Ghina langsung beranjak dari sana dengan perlahan karena bukan hanya kepalanya yang masih pusing dan membuat jalannya sempoyongan, tubuhnya terutama kakinya sakit dan masih lemah. Ghina mandi tanpa mengenai perban di keninganya dan berganti pakaian, cukup tubuhnya yang terkena air dia sudah senang.
Betapa terkejutnya Ghina saat keluar kamar ternyata sudah ada Lira.
"Ma-mami?" sapa Ghina.
"Hai, Cantik, Aku kira salah kamar, ternyata benar kamu di sini," sahutnya dengan tatapan mengintimidasi.
Ghina terdiam sambil melangkah pelan menuju ranjangnya.

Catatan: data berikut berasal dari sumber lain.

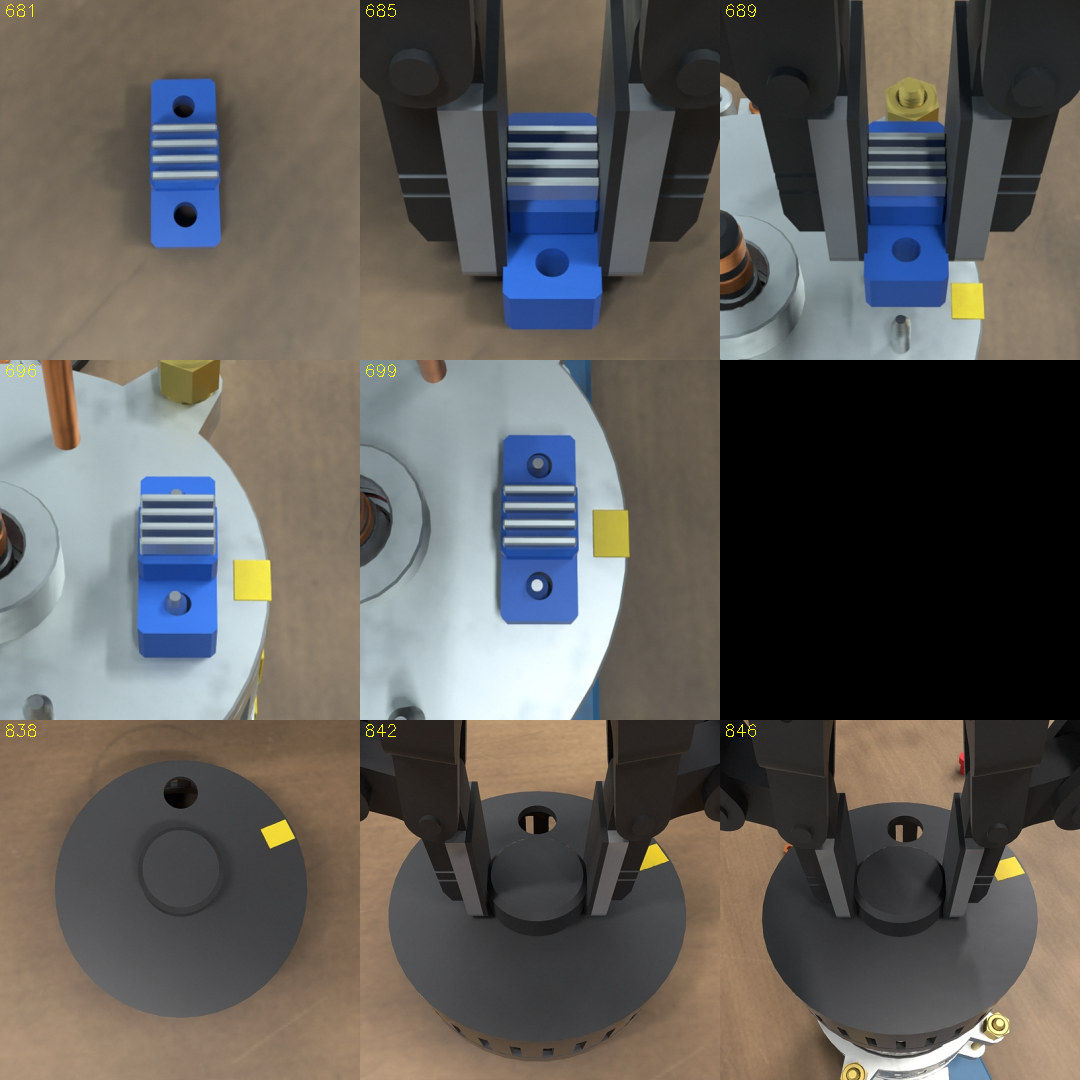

"Apa ada seseorang yang menolong kamu?" tanya Lira tanpa beralaskan. Pasalnya dia melihat tas pria dan laptop serta beberapa berkas berantakan di sofa dan meja.
"Makasih karena Mami sudah menjengukku," ucap Ghina mengalihkan pertanyaan yang Lira lontarkan.
"Tentu saja, Cantik. Karena kamu salah satu anak asuh aku yang paling laris manis. Tapi aku ke sini bukan hanya menjenguk kamu," ungkap Lira.
Tatapan kedua mata Ghina cukup menunjukan tanda tanya besar. Apa tujuan sang Mami yang sebenarnya?
"Aku mau menginfokan, kamu harus mengganti rugi uang yang sudah Mr.Yudha berikan, istrinya meminta semuanya kembali tanpa kurang satu apapun atau mereka akan memenjarakan kamu!" sambung Lira.
Bukan salah Ghina, bahkan wanita itu menjadi korban kekejaman nyonya Yudha itu, tiga orang preman bayarannya melecehkan Ghina belum lagi supir taxi online yang menjadi korban karena mengantar dia pulang yang seharusnya Ghina pulang dengan mobil pribadinya.
*Flashback Off*
"Hei, Kamu melamun?" tanya Zalman saat dia lihat Ghina hanya mengaduk-aduk makanannya.
Suara bariton Zalman mengejutkan Ghina dan membuyarkan lamunannya.
"Heum? Ng-ngak kok." Ghina kembali menyuap makanannya ke dalam mulut.
"Apa karena wanita tadi?"
Deg!
Kedua mata Ghina sontak mendelik disertai tersedak. "Uhuk! Uhuk!"
Zalman langsung memberikan air minum untuk Ghina.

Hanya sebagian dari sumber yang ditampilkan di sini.